Ethiopian Airlines will not break up with Boeing but it will sue the NY Times and Washington Post

Its CEO announced that the airline would sue both publications for “publishing baseless defamatory stories”
ethiopian airlines
ADDIS ABABA, ETHIOPIA – MARCH 08: CEO of Ethiopian Airlines Tewolde Gebremariam makes a speech during an event organized by Ethiopian Airlines to mark the International Women’s Day at Skylight Hotel in Addis Ababa, Ethiopia on March 8, 2019. Minasse Wondimu Hailu / Anadolu Agency

Ethiopian Airlines “believes in” Boeing despite the crash of its 737 MAX 8 plane that killed all 157 people on board and led to the model’s grounding, the carrier’s CEO said on Monday.

“Let me be clear: Ethiopian Airlines believes in Boeing. They have been a partner of ours for many years,” Tewolde GebreMariam wrote in a statement.

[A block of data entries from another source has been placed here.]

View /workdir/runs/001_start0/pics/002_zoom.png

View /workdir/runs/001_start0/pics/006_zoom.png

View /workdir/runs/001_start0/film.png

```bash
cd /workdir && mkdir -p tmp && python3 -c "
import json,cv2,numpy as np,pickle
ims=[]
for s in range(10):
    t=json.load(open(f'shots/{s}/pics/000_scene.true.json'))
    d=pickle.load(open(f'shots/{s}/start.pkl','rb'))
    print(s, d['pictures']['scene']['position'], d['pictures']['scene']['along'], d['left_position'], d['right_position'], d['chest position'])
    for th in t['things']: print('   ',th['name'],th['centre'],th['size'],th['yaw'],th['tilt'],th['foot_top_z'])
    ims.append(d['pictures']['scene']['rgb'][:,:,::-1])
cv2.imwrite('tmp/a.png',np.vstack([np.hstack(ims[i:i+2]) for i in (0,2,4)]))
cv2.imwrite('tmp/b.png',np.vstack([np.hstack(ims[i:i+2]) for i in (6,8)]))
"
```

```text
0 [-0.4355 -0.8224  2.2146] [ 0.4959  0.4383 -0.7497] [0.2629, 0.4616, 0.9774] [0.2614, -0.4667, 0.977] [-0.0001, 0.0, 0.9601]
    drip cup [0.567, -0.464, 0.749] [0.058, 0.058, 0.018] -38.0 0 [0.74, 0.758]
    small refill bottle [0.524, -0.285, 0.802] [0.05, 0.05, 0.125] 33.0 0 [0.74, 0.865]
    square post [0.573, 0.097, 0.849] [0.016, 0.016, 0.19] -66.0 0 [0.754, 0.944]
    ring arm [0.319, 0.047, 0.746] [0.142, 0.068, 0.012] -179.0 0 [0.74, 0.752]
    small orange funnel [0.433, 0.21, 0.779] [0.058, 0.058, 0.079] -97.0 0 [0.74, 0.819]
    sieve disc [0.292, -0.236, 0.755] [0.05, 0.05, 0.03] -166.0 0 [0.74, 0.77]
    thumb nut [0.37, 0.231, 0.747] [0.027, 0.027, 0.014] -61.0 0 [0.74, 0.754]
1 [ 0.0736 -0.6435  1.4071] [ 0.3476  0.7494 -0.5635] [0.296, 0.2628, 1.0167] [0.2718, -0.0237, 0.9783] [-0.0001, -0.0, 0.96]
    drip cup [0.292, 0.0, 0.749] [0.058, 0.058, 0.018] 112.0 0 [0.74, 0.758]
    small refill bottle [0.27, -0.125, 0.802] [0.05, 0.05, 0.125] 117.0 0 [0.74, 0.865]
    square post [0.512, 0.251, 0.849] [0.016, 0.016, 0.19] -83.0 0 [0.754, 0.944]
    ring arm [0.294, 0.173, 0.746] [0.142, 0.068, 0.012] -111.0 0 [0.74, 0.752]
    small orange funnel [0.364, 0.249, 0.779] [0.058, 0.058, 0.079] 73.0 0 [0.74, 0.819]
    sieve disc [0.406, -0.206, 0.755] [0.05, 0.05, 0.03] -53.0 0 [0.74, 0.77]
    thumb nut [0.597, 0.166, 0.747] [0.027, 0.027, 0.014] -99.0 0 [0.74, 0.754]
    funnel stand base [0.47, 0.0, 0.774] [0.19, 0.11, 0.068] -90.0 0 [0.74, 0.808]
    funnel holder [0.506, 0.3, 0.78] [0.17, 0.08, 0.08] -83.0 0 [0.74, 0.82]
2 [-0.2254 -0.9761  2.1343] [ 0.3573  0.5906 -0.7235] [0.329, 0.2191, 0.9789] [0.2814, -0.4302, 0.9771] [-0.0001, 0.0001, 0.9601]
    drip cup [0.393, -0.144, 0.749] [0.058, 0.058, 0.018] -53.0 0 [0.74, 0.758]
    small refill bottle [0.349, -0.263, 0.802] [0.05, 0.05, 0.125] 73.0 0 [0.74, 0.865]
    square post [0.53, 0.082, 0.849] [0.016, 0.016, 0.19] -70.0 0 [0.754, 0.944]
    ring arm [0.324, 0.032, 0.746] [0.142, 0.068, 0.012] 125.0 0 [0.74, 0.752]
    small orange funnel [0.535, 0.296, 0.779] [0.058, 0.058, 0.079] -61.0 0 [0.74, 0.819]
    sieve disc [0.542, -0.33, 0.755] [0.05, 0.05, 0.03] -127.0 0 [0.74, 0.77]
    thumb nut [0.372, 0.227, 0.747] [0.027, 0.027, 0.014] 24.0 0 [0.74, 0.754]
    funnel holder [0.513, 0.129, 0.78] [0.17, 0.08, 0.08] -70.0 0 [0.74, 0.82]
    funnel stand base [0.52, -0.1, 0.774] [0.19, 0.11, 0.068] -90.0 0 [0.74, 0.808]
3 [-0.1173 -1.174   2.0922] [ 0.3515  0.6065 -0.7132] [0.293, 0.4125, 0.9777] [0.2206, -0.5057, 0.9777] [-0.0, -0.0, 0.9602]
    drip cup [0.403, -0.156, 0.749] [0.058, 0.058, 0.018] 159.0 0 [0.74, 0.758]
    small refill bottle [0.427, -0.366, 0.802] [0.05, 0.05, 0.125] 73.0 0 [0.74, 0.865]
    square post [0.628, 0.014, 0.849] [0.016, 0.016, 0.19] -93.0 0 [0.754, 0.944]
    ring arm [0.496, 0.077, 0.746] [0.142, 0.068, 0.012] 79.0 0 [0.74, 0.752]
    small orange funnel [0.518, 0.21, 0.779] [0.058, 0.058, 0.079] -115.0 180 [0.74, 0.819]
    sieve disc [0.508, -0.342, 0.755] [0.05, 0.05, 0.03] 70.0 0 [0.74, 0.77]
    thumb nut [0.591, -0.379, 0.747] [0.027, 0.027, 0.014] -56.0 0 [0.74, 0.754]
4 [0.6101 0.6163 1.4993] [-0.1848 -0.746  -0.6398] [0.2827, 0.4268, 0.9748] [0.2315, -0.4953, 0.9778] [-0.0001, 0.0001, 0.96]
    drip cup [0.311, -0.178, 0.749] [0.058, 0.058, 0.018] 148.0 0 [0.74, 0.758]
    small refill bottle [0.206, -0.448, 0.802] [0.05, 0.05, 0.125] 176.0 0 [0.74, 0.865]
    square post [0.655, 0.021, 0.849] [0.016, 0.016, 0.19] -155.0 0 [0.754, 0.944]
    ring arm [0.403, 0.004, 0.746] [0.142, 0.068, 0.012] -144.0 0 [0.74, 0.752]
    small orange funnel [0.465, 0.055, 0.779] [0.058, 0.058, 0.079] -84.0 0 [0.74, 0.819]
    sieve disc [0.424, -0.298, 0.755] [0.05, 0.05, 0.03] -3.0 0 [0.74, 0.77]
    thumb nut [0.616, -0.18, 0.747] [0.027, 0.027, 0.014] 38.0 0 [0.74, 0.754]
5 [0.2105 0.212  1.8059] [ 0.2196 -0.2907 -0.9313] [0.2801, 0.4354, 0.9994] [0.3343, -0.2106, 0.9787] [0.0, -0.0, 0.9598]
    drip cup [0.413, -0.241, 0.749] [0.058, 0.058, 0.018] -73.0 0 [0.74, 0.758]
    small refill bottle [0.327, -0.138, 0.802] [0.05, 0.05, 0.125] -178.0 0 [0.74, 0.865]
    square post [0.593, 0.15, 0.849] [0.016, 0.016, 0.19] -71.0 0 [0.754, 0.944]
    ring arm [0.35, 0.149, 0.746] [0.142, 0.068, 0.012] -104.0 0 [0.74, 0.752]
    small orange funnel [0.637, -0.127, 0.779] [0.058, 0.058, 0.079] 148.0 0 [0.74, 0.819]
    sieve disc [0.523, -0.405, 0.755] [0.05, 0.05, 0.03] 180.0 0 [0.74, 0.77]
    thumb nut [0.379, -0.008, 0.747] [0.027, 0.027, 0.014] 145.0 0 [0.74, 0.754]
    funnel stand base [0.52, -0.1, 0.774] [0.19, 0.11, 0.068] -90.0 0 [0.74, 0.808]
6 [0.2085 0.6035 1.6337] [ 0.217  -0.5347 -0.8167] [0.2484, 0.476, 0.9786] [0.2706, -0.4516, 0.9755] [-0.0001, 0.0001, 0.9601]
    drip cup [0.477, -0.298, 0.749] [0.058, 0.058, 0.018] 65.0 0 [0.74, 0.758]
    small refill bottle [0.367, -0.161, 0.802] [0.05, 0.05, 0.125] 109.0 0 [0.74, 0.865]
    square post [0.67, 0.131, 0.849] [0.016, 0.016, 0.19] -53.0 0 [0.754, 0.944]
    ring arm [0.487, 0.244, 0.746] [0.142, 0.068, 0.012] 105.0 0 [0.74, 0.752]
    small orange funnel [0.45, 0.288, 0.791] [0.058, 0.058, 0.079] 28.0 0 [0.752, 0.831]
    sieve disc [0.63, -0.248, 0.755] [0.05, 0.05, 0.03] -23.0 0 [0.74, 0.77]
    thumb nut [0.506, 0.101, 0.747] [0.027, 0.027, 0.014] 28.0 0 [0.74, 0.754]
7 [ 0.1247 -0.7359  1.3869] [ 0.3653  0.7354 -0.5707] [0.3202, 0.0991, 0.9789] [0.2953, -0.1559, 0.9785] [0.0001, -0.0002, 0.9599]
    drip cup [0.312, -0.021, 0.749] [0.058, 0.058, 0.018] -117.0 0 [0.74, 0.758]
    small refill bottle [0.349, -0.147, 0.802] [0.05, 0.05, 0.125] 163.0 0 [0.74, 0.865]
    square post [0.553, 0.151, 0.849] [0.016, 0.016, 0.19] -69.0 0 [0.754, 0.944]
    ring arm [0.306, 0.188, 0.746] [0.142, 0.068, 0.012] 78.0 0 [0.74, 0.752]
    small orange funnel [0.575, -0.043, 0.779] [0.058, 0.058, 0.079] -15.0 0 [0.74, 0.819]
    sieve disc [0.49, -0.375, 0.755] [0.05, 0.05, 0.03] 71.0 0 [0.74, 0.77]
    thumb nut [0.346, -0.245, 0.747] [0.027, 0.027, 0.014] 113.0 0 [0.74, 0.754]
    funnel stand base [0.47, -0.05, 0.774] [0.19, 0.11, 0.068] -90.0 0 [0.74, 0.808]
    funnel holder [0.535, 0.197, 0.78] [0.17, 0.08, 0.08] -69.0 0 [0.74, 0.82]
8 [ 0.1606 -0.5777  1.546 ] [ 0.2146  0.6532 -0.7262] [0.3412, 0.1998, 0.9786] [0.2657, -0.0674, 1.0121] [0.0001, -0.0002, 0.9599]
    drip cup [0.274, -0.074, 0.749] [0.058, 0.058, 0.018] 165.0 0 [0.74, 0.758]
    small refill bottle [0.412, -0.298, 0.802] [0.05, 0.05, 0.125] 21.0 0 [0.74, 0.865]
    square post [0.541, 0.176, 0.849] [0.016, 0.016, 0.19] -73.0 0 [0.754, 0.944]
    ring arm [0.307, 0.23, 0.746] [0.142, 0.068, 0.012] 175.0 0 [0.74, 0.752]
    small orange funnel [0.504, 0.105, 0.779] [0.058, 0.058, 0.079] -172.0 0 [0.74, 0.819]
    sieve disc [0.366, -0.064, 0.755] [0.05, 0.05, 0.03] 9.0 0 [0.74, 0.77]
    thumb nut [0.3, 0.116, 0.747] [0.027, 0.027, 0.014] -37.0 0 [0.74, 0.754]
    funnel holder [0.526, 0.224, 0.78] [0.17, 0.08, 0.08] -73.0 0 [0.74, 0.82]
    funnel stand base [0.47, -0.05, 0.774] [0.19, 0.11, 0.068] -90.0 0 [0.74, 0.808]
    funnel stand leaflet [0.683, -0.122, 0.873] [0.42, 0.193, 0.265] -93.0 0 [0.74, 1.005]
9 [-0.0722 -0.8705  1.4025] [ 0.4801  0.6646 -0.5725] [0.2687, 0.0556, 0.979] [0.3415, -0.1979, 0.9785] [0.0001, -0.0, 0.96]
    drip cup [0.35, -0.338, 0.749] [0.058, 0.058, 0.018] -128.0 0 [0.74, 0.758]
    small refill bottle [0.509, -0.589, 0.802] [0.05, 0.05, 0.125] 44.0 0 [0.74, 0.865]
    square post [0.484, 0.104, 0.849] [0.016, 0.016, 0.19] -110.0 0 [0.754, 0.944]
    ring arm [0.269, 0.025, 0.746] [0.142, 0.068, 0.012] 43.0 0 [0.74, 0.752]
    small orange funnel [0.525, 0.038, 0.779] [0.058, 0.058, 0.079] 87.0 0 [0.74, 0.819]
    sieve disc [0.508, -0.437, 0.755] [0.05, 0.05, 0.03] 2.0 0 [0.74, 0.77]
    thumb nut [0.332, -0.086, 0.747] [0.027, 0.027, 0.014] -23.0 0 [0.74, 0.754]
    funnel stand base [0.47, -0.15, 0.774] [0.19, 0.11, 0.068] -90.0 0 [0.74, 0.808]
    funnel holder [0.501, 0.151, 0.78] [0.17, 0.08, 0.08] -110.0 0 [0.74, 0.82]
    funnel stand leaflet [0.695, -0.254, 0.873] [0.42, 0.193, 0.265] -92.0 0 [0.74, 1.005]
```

“We will work with investigators in Ethiopia, in the US and elsewhere to figure out what went wrong,” he added.

Flight ET 302 crashed on March 10 just minutes into its flight to Nairobi.

It was the second disaster for the 737 MAX 8 since the October crash of an Indonesian Lion Air Jet that killed all 189 passengers and crew. Aviation regulators responded by grounding the model around the world.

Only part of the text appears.